2/Il n'y a pas de pardon. Après sa journée de travail un homme prend l'omnibus et se glisse mentalement dans la peau d'un espion en poursuivant une jeune fille ; persuadé qu'il a attiré l'attention et ayant peur que celle-ci ne le reconnaissance il décide de changer son apparence et se rase.
Il rangea son attirail de barbier, éteignit la lampe et les bougies, puis, faisant claquer ses pantoufles, entra dans sa chambre. Et il s'endormit très vite, enfouissant dans l'oreiller ce visage rasé dont tout le monde allait se moquer le lendemain - ses camarades, sa femme, et lui-même.

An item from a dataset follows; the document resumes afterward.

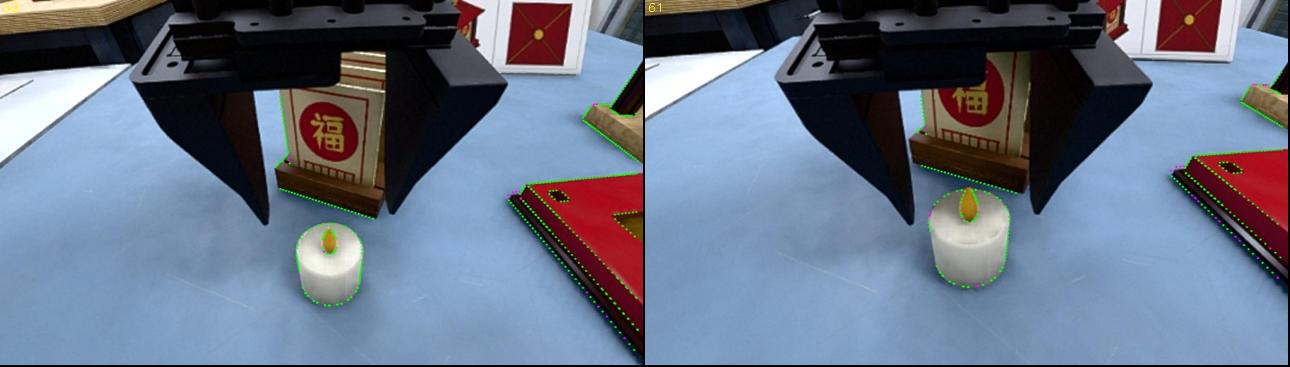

3/Un fait divers. Un docteur rentre chez lui avec une nouvelle lampe. Témoin d'un voleur qui tente se s'échapper il se met en travers de la route du malandrin et la lampe se casse.
Le voleur heurta sa poitrine de plein fouet; laissa échapper un cri qui montait du fond de ses entrailles, fit tomber la lampe et, repoussant le docteur, se remis à courir. Mais une poigne de fer l'avait saisi au collet.
4/Dans un gare. Un homme observe le gendarme qui travaille dans une gare ; un jour il est témoin d'un fait déconcertant : le gendarme se met en effet à continuer la construction d'un mur du futur bâtiment de la gare pendant la pause des maçons
Je partis dans la forêt, et quand je revins en passant par la gare, il était une heure de l'après-midi ; les ouvriers se reposaient et les lieux étaient déserts; comme toujours. Mais quelqu'un s'affairait près du mur commencé : c'était le gendarme. Il prenait des briques et terminait la cinquième rangée inachevée.

Il règne une atmosphère inquiétante dans ces nouvelles qui ont un point commun, ou plus exactement un fil rouge : au cours d'observations singulières, un homme découvre la puissance de sentiments enfouis : désir de domination, invention de secrets, perturbation de la vie tranquille suite à un évènement anodin.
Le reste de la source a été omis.